Com vacina, a história teria sido outra
Crônicas e dicas do Dr. João Evangelista, que compartilha sua vasta experiência na área médica
Eu vou muito com a minha cara. Diria até que sou meu fã. Durante a pandemia de covid-19, alguém me perguntou: “Você tem medo de morrer?”. Respondi que não; apenas não gostaria de estar por perto quando isso acontecer. Corria o ano de 2020. O SARS-CoV-2 ceifava vidas, sem cerimônia. Nesse período, eu costumava me refugiar em Setiba, onde tenho uma casa. Isolado, tentava manter distância do vírus.
Numa tarde, dirigindo pela Rodovia do Sol, comecei a tossir e pensei: Meu Deus, será que peguei essa praga?!
Felizmente, não era verdade. Eu não estava contaminado com o vírus letal. Tratava-se apenas de um resfriado comum. Usando máscaras, aplicando álcool gel e evitando aglomerações, aguardei ansiosamente a chegada da vacina.
Quiçá, existissem tratamentos em épocas passadas, muitas pessoas, vítimas de doenças infectocontagiosas, seriam salvas.
Olhando para trás, podemos observar que, pela ausência de drogas e vacinas, a história perdeu a bússola.
Hamnet, filho único de William Shakespeare, morreu vítima de peste bubônica em agosto de 1596, deixando o pai arrasado, bloqueando sua criatividade durante um longo período.
Em setembro de 1788, morre, em Lisboa, vitimado pela varíola, D. José Francisco Xavier de Paula Domingos Antônio Agostinho Anastácio de Bragança, filho primogênito da rainha D. Maria I de Portugal e do seu consorte, D. Pedro III.
Se essa perversa doença não o tivesse atingido, D. José teria sido, certamente, o sucessor de D. Maria I no trono de Portugal.
Com isso, seu irmão D. João tornou-se herdeiro da coroa e, mais tarde, rei de Portugal, com o nome de João VI.
A prematura morte de D. José contribui significativamente para a “loucura” da sua mãe, a rainha D. Maria I.
O genial pianista polonês Frédéric François Chopin morreu aos 39 anos, em 1849, em decorrência da, então fatal, tuberculose, deixando obras inacabadas. A vacina BCG, que previne contra as formas graves da tuberculose, estava longe de ser descoberta.
Junto com Chopin, foram enterrados polonaises, noturnos, valsas, sonatas mazurcas, impromptus e scherzos, que morreram antes de nascerem.
Com apenas 40 anos, também faleceu de tísica, o tcheco Franz Kafka, considerado um dos mais brilhantes escritores do século XX.
Além de “A Metamorfose”, “O Castelo”, “O processo” e “Um Artista da Fome”, quais outros escritos esse gênio nos teria legado, caso não tivesse sido consumido pelo bacilo de Calmette-Guérin?
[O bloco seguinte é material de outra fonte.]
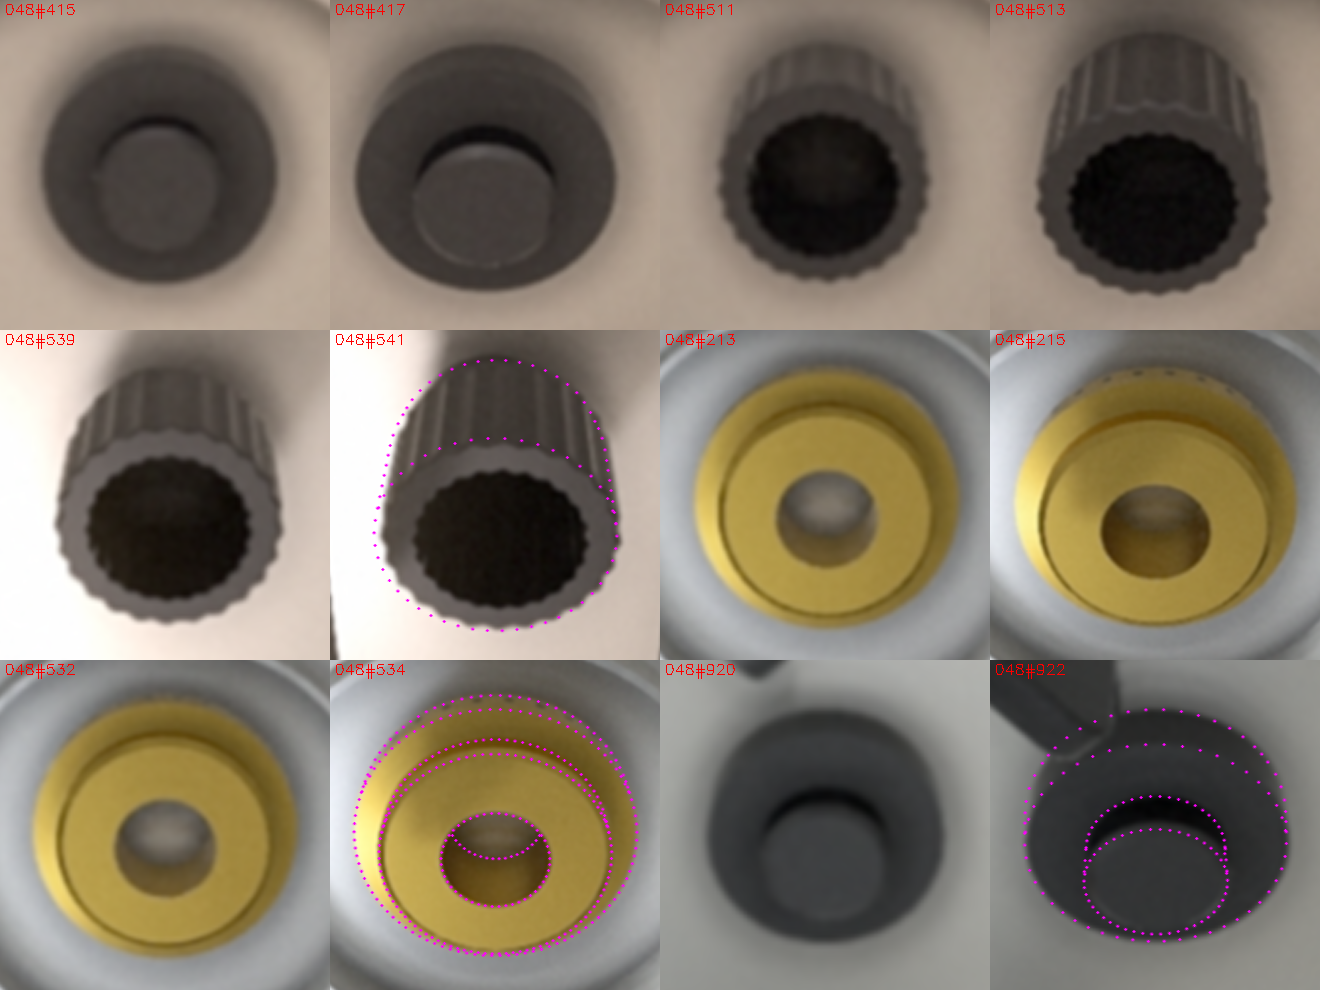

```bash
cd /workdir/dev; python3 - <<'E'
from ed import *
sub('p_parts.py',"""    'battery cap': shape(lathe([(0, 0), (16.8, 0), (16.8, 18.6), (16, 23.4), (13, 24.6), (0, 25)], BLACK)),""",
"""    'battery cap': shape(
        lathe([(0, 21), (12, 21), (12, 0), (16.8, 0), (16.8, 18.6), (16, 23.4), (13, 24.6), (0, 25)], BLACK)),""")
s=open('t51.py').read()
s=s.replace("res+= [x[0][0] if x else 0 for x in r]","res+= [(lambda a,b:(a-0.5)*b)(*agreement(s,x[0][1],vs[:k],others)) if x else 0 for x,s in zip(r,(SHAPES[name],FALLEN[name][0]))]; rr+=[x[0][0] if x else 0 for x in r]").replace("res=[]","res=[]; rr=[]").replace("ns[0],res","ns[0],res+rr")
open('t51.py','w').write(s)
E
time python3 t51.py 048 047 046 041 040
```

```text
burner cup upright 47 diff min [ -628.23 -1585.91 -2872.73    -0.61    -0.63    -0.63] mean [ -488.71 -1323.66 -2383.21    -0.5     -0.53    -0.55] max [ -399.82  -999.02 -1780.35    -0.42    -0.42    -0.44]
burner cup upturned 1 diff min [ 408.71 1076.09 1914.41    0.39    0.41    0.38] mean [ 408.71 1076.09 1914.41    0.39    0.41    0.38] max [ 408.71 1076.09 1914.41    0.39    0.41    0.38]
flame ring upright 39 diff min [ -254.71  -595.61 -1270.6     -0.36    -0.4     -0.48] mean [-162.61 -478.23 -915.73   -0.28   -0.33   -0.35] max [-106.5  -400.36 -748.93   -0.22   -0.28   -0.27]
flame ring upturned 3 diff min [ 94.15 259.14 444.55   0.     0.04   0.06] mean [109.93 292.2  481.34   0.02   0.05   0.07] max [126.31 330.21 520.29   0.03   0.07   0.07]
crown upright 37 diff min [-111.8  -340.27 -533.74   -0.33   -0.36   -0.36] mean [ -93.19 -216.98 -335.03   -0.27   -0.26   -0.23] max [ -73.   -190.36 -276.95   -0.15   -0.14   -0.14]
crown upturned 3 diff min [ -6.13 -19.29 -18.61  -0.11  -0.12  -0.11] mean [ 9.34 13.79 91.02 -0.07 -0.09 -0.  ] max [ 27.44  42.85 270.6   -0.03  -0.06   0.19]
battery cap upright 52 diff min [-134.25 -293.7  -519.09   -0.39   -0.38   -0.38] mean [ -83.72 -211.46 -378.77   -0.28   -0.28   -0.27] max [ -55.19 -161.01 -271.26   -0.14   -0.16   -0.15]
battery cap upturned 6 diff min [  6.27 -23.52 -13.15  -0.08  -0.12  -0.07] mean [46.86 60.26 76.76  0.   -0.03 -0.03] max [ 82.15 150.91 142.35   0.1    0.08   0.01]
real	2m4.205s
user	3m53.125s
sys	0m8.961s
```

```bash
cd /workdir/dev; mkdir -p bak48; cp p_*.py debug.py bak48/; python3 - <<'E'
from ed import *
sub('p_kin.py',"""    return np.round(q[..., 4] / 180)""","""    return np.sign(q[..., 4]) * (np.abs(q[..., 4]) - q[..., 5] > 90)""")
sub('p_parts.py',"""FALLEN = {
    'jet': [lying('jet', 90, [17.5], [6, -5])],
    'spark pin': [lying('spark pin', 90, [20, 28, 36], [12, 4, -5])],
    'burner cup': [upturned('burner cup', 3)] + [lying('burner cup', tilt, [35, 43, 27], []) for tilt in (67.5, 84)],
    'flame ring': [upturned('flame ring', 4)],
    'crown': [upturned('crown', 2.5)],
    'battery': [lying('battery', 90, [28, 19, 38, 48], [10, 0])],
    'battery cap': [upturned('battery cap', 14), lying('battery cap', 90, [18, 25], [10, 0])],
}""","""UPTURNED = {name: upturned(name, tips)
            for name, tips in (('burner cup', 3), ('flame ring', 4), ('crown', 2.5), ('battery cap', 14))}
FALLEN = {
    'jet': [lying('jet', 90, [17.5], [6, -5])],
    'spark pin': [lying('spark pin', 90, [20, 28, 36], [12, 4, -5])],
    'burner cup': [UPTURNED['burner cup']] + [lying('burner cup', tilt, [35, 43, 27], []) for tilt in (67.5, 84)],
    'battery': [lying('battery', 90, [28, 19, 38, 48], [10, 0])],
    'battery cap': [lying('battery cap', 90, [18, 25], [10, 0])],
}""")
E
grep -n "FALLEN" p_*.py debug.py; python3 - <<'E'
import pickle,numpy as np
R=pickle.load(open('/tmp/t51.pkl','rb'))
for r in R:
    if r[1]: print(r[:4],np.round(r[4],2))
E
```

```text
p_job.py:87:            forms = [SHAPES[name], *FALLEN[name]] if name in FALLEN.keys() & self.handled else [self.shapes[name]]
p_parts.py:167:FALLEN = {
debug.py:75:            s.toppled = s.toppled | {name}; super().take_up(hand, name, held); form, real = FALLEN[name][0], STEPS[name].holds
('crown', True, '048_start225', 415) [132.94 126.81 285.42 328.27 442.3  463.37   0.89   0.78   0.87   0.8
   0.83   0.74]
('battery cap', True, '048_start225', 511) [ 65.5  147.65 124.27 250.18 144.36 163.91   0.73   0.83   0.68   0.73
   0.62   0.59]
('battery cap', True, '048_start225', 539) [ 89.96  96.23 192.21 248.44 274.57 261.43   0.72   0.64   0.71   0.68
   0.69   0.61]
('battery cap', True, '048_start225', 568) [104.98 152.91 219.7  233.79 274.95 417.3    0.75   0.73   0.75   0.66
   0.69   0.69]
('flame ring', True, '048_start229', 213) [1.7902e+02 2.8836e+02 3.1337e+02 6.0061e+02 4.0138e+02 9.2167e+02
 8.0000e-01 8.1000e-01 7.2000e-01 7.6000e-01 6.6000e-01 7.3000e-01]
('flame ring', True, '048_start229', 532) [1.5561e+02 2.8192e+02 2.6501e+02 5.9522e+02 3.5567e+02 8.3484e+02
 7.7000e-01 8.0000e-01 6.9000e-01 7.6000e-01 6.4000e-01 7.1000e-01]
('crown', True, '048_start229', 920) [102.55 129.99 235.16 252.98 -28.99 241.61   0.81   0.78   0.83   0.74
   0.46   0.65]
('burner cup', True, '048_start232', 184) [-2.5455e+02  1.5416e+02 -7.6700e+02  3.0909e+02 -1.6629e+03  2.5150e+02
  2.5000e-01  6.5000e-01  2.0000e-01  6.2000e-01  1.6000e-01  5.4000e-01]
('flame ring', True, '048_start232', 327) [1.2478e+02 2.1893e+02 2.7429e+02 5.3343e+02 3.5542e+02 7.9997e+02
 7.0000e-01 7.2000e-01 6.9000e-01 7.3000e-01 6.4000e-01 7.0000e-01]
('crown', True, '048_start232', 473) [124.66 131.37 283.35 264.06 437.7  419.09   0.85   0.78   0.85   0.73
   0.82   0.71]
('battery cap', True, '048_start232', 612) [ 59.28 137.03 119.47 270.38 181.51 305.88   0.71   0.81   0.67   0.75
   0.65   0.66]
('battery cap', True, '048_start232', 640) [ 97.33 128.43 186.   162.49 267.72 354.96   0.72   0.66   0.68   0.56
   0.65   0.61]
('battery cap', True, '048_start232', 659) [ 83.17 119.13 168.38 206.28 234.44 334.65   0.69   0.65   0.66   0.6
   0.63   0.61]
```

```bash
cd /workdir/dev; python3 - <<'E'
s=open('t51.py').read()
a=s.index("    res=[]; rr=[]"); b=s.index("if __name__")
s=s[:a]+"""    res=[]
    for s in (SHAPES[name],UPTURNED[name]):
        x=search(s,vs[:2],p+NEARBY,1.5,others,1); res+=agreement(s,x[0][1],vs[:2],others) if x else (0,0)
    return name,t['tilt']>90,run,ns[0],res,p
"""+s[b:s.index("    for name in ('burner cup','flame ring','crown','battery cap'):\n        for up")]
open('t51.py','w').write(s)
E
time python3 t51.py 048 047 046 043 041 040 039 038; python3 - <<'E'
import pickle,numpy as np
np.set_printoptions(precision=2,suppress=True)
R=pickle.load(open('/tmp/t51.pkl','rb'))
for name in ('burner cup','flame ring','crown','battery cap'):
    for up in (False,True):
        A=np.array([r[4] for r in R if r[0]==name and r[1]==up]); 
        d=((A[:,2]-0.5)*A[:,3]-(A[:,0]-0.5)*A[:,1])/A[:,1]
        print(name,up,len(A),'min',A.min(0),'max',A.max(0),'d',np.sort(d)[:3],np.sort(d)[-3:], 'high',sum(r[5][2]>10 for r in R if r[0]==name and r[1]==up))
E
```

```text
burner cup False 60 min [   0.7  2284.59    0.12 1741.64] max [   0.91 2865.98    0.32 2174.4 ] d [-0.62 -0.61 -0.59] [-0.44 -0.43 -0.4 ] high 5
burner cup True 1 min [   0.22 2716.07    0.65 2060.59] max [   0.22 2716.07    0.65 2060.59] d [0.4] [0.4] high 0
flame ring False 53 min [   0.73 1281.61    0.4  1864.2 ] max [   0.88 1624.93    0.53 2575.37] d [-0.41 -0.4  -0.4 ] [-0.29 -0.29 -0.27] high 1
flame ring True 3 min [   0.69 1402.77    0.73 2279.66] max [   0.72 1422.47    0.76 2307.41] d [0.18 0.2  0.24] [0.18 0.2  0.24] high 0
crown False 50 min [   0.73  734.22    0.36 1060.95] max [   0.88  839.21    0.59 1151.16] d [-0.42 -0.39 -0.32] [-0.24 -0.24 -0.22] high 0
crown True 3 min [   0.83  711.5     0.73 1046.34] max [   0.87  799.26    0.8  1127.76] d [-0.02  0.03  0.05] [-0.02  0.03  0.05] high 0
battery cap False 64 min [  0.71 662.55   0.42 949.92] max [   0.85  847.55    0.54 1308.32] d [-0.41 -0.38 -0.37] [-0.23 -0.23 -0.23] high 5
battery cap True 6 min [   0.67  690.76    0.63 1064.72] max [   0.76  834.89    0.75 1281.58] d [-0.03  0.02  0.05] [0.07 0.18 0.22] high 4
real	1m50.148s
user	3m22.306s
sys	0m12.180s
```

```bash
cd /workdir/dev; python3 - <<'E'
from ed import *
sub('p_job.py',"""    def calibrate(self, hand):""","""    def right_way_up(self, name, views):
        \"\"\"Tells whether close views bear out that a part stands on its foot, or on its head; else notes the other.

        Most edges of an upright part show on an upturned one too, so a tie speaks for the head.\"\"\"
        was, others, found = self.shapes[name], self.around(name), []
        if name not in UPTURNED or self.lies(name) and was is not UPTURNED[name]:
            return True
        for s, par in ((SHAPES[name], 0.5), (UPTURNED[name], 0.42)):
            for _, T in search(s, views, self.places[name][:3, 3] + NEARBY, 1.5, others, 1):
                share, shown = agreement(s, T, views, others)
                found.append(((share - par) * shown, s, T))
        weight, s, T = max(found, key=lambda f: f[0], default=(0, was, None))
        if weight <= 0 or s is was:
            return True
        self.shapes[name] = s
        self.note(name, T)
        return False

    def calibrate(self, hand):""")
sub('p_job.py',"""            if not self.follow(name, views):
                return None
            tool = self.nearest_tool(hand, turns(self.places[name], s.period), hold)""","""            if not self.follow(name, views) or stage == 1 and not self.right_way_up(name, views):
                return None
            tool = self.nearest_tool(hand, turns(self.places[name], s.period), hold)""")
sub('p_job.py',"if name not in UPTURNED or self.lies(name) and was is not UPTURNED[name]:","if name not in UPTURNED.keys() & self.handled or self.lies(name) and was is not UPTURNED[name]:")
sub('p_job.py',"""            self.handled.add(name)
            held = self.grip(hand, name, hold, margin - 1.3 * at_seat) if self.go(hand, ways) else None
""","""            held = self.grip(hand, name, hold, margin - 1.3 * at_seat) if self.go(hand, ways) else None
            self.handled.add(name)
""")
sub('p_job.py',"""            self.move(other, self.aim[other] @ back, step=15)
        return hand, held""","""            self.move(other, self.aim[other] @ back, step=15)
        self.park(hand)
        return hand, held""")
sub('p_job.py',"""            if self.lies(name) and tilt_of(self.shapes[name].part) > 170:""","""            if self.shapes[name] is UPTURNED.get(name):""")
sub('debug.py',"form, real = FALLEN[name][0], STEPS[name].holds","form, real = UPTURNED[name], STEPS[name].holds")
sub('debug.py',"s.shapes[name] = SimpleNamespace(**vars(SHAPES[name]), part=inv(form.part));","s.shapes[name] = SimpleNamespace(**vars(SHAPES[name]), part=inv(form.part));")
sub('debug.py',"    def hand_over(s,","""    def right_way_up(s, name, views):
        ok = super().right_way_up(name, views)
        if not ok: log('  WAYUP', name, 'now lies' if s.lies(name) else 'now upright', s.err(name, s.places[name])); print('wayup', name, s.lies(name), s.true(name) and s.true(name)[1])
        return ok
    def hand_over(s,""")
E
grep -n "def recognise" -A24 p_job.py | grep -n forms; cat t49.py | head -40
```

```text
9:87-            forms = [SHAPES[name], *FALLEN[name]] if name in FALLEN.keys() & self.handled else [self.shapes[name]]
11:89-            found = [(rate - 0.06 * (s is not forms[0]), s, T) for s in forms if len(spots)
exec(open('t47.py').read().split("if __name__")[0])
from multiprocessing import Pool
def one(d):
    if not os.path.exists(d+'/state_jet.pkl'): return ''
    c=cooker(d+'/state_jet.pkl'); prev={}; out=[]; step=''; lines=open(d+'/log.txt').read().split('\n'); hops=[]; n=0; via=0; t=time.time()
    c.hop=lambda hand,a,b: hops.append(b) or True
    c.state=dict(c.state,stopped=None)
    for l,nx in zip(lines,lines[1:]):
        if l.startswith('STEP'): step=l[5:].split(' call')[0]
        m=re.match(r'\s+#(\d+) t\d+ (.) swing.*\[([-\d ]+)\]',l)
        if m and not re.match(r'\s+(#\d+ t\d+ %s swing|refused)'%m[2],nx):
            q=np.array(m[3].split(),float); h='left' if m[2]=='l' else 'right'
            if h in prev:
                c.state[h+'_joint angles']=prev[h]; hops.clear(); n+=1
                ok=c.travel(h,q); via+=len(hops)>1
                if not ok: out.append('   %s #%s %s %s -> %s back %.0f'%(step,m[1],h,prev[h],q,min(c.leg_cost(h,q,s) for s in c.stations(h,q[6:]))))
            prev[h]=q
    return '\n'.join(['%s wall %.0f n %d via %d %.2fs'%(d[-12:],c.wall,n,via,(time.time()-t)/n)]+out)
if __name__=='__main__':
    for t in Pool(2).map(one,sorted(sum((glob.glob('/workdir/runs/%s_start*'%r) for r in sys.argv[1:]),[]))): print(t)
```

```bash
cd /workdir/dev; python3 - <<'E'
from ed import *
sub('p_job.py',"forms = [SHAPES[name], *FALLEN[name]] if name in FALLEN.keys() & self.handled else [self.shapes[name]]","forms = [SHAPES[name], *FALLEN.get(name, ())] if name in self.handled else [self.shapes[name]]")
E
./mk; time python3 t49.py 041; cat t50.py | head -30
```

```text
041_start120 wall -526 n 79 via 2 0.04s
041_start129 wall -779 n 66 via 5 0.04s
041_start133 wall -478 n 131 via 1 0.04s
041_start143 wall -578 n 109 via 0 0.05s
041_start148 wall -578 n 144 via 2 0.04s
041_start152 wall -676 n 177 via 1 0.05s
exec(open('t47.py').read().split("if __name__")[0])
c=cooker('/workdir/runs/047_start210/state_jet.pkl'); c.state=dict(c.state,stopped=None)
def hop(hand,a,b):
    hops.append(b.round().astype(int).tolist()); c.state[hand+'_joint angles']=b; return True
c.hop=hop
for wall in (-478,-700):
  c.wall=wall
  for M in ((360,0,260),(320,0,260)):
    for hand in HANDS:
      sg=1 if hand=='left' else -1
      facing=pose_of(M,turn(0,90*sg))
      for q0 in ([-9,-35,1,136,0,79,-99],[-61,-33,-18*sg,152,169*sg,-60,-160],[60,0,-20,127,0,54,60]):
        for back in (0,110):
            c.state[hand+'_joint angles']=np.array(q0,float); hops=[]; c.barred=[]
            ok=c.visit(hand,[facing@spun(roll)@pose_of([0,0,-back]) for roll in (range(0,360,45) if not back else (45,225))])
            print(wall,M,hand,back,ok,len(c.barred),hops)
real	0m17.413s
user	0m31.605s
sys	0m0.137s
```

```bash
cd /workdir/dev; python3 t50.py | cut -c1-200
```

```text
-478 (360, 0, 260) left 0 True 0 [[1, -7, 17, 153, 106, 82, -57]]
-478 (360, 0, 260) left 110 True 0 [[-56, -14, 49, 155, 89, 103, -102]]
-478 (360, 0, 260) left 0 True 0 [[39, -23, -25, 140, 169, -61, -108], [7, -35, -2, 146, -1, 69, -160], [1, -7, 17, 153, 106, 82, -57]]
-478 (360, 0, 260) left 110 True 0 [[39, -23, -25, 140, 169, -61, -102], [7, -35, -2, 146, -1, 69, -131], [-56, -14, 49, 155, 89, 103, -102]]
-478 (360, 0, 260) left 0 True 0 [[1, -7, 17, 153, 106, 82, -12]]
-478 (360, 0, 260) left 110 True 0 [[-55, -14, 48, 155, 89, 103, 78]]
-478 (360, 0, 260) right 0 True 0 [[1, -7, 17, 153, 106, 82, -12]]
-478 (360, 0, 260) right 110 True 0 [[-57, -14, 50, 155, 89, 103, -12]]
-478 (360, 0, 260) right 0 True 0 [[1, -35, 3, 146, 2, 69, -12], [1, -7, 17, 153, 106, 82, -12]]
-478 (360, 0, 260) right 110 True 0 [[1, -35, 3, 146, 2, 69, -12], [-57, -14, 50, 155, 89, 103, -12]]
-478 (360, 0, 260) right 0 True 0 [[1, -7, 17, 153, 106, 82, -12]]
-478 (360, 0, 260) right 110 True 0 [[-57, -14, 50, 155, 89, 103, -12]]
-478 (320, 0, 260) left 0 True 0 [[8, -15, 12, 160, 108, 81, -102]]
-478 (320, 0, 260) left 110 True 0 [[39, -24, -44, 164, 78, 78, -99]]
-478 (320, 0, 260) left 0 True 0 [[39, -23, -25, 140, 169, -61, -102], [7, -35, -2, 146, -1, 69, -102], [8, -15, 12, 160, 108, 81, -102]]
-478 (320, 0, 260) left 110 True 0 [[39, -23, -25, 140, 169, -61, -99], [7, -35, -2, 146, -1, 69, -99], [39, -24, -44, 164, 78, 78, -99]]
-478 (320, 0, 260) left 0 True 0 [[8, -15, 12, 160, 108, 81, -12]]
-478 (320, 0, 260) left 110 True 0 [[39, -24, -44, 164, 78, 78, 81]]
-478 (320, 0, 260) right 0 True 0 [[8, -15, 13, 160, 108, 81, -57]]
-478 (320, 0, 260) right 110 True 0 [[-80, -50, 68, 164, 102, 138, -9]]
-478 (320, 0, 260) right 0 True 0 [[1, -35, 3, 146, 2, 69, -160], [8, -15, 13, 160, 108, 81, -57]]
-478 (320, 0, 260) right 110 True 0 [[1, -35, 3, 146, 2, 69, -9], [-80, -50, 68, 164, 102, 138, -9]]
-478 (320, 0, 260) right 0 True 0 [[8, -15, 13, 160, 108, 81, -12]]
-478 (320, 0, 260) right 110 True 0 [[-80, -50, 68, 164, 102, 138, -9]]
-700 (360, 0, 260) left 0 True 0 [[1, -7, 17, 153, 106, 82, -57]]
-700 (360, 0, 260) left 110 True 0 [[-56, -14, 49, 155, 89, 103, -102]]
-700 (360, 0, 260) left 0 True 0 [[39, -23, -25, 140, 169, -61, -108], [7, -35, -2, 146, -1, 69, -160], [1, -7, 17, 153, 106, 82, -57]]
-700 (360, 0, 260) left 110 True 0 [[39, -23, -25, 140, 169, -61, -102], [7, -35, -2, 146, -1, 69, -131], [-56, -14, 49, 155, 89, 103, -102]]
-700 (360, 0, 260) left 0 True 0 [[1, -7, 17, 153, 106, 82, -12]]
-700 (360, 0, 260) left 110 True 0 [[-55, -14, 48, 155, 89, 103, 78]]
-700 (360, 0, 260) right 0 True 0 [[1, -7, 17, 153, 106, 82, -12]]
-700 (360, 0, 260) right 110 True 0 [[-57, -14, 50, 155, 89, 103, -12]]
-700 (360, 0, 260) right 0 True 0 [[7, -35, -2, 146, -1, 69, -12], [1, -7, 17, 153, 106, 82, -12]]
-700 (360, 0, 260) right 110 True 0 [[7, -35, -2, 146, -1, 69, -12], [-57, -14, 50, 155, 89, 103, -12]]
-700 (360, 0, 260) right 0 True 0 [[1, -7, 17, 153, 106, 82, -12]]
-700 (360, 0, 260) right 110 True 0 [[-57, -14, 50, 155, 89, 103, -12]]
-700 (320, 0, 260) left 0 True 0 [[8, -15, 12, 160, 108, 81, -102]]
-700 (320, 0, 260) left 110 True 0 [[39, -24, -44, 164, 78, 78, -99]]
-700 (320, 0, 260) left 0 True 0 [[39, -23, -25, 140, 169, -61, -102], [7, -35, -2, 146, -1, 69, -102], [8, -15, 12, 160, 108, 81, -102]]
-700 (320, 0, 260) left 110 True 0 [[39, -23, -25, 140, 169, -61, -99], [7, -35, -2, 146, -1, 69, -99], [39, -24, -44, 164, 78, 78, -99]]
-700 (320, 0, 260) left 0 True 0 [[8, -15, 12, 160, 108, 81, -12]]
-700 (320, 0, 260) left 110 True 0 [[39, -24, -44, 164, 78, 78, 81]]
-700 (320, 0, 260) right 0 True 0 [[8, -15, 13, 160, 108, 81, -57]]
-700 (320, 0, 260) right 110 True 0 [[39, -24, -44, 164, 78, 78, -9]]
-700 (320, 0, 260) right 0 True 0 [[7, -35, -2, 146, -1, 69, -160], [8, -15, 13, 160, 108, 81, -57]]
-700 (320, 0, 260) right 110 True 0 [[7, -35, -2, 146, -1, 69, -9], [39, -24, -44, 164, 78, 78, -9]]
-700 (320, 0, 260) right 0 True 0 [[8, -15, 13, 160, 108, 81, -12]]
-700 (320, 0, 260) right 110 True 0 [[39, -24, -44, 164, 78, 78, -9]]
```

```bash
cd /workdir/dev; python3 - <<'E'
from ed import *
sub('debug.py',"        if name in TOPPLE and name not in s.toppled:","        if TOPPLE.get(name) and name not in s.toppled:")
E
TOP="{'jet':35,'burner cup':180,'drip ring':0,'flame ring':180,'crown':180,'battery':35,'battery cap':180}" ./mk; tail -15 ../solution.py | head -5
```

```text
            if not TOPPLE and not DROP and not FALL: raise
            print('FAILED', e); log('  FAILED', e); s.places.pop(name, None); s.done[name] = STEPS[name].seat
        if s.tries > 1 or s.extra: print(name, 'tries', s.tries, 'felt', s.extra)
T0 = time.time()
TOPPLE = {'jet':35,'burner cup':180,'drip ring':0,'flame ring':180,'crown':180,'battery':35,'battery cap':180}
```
Humberto de Alencar Castelo Branco e Olympio Mourão Filho, idealizadores do golpe militar de 1964, foram reprovados no exame final na Escola Militar do Realengo. Apesar disso, acabaram matriculados no segundo período.
A gripe espanhola, que em 1918 matara 17 mil pessoas no Rio de Janeiro, havia feito várias baixas também na escola, e, assim, para preencher as vagas ociosas, o Ministério da Guerra aprovou Castelo e Mourão, alterando o porvir.
Contaminando o destino, micróbios roem o presente e digerem o futuro.